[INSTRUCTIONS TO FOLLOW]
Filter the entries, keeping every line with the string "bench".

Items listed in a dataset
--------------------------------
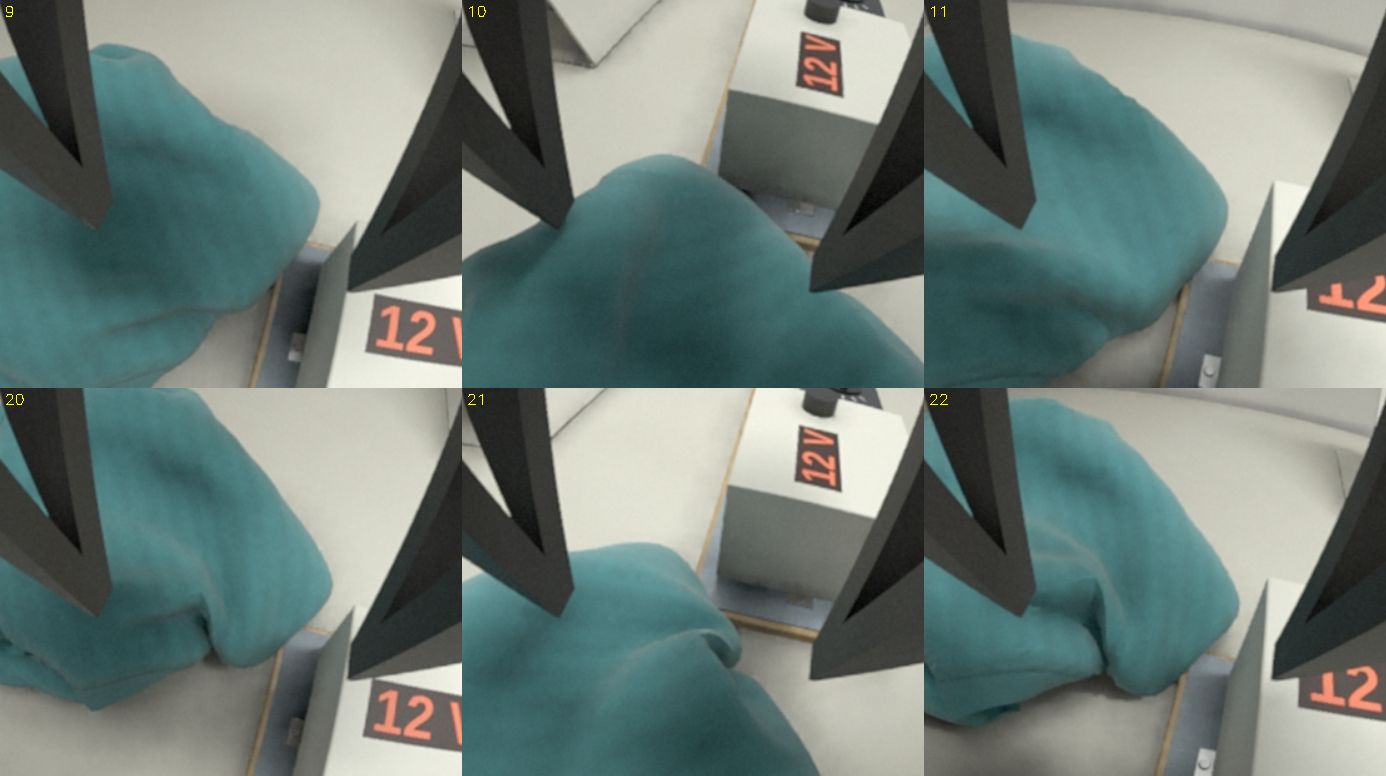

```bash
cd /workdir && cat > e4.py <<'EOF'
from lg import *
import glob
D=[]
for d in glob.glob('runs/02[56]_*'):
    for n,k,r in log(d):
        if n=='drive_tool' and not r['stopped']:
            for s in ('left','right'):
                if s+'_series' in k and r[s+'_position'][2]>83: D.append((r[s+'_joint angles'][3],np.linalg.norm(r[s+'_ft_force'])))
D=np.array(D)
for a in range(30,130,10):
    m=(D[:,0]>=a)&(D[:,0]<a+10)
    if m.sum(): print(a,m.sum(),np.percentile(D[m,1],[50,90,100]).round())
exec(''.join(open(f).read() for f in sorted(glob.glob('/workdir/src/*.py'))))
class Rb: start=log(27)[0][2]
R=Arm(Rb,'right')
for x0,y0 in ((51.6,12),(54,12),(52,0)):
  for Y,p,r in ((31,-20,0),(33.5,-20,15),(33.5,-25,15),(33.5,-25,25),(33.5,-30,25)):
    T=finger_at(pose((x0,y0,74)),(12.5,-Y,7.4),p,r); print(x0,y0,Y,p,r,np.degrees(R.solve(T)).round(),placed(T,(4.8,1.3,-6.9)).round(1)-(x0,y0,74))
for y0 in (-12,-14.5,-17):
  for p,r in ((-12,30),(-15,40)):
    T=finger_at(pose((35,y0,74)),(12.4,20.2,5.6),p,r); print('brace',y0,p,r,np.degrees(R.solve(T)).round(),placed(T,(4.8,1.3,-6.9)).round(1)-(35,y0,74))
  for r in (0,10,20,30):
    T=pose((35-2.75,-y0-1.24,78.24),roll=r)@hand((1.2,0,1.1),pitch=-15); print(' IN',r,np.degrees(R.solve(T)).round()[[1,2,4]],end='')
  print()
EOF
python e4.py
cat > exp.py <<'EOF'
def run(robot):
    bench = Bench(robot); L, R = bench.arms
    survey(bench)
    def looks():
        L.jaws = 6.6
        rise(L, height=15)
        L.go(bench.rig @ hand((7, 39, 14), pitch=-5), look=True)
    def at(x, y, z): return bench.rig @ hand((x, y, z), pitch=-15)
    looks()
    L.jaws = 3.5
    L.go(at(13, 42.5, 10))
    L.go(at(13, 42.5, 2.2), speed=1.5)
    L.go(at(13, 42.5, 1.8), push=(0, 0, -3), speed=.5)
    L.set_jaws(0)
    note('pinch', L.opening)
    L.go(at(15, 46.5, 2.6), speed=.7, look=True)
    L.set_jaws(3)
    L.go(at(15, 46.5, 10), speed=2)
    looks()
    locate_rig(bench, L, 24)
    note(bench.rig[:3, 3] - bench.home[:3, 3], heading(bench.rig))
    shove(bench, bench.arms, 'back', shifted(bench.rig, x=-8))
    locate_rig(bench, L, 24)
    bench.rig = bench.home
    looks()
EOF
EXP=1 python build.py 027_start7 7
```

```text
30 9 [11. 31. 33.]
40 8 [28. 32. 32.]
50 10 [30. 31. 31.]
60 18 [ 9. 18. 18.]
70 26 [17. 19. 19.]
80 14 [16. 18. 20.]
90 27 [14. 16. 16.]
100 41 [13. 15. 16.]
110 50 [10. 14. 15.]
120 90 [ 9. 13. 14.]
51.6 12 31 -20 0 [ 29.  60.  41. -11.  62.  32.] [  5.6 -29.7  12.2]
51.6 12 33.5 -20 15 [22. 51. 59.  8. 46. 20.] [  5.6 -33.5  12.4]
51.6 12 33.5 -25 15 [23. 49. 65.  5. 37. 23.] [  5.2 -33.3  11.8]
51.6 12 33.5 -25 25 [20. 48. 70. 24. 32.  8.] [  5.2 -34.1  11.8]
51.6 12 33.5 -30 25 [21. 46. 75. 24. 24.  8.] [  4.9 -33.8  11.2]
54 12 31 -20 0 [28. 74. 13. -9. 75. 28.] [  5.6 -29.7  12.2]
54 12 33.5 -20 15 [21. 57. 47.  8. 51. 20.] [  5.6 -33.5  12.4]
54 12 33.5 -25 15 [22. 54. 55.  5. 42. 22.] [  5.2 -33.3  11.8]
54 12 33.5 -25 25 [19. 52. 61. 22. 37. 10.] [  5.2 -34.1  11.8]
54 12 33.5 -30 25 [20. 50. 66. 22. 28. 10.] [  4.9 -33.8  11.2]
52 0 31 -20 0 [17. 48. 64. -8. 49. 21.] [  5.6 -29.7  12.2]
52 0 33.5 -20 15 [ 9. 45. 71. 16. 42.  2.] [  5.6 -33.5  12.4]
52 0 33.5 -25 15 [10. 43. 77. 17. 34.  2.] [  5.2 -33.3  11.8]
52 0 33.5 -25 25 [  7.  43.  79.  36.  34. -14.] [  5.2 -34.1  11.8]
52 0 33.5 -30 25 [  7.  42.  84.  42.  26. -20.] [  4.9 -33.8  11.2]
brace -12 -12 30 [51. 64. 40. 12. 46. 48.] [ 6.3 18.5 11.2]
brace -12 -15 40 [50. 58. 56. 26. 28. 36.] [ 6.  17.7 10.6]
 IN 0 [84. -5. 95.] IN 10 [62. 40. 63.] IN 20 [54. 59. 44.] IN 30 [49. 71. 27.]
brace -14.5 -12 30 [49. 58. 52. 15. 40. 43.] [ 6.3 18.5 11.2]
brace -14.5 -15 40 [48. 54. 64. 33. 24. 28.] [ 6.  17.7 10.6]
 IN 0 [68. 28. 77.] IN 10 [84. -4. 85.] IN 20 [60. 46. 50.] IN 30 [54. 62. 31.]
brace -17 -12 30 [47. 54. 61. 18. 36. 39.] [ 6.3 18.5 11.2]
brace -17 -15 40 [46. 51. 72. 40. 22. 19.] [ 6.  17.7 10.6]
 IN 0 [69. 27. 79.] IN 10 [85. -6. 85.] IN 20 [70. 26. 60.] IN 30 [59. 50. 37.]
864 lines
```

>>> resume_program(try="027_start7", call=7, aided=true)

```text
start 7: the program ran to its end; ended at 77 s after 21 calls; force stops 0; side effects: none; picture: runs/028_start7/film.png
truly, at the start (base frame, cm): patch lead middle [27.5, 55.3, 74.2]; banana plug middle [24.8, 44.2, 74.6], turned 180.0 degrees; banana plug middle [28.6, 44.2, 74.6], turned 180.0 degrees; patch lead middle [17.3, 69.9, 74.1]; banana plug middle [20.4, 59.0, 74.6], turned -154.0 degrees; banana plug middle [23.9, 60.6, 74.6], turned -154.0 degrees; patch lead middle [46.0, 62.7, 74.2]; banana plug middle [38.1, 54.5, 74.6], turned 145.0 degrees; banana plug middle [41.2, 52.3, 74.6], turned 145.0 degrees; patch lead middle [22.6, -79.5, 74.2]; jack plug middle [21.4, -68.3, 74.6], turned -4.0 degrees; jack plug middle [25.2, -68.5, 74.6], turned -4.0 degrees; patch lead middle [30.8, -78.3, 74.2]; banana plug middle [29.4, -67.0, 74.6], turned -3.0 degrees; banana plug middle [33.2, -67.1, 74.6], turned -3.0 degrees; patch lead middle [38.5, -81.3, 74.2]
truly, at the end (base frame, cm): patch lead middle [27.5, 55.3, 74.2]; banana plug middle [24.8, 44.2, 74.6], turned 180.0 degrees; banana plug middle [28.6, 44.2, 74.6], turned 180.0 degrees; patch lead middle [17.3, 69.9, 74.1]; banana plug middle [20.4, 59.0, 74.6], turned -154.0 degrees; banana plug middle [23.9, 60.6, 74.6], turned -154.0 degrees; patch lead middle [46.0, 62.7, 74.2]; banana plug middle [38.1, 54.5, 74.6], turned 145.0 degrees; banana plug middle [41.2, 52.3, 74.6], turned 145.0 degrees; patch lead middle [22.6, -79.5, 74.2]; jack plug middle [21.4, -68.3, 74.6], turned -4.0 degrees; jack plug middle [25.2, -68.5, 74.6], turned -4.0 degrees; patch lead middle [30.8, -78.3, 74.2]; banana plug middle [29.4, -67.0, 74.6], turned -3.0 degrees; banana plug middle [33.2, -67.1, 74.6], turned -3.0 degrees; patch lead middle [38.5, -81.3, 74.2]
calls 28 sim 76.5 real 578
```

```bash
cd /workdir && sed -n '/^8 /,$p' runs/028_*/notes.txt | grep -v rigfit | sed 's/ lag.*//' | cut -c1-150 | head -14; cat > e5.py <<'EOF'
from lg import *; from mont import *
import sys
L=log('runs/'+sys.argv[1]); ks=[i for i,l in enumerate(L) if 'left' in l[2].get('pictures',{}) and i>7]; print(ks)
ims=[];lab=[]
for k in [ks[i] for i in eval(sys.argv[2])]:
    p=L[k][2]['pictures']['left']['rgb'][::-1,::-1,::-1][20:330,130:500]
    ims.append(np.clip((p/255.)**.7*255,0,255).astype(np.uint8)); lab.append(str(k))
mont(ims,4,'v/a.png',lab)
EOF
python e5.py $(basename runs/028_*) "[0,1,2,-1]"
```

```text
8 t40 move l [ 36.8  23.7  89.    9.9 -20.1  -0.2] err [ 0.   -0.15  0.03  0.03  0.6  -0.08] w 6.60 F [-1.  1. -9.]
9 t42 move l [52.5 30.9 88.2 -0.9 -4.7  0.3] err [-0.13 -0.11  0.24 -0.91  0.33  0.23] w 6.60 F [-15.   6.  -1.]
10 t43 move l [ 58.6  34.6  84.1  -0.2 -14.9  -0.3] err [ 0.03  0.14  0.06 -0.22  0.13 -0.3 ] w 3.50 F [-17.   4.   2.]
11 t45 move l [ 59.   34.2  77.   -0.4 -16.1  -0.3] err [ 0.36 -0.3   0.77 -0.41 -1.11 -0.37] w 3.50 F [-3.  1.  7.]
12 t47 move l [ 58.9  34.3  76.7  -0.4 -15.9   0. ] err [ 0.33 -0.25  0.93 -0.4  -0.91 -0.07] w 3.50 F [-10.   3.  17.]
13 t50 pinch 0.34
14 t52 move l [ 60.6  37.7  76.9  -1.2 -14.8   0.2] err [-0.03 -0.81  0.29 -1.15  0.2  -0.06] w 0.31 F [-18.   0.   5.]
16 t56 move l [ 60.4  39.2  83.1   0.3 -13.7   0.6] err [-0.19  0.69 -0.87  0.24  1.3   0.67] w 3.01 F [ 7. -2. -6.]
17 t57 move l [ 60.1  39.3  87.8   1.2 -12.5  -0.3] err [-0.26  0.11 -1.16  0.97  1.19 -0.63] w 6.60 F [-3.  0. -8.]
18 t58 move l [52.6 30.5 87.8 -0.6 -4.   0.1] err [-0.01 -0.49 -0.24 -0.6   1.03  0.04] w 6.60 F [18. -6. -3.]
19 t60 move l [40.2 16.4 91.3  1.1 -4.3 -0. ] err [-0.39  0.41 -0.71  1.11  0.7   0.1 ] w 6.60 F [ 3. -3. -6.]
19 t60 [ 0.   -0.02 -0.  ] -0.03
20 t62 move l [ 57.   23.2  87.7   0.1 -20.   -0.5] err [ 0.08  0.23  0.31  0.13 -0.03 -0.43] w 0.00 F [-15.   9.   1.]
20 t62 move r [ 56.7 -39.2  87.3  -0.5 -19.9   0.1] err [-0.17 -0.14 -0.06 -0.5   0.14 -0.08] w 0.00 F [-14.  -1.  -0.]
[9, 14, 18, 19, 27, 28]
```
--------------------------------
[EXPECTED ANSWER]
    bench = Bench(robot); L, R = bench.arms
    survey(bench)
        L.go(bench.rig @ hand((7, 39, 14), pitch=-5), look=True)
    def at(x, y, z): return bench.rig @ hand((x, y, z), pitch=-15)
    locate_rig(bench, L, 24)
    note(bench.rig[:3, 3] - bench.home[:3, 3], heading(bench.rig))
    shove(bench, bench.arms, 'back', shifted(bench.rig, x=-8))
    locate_rig(bench, L, 24)
    bench.rig = bench.home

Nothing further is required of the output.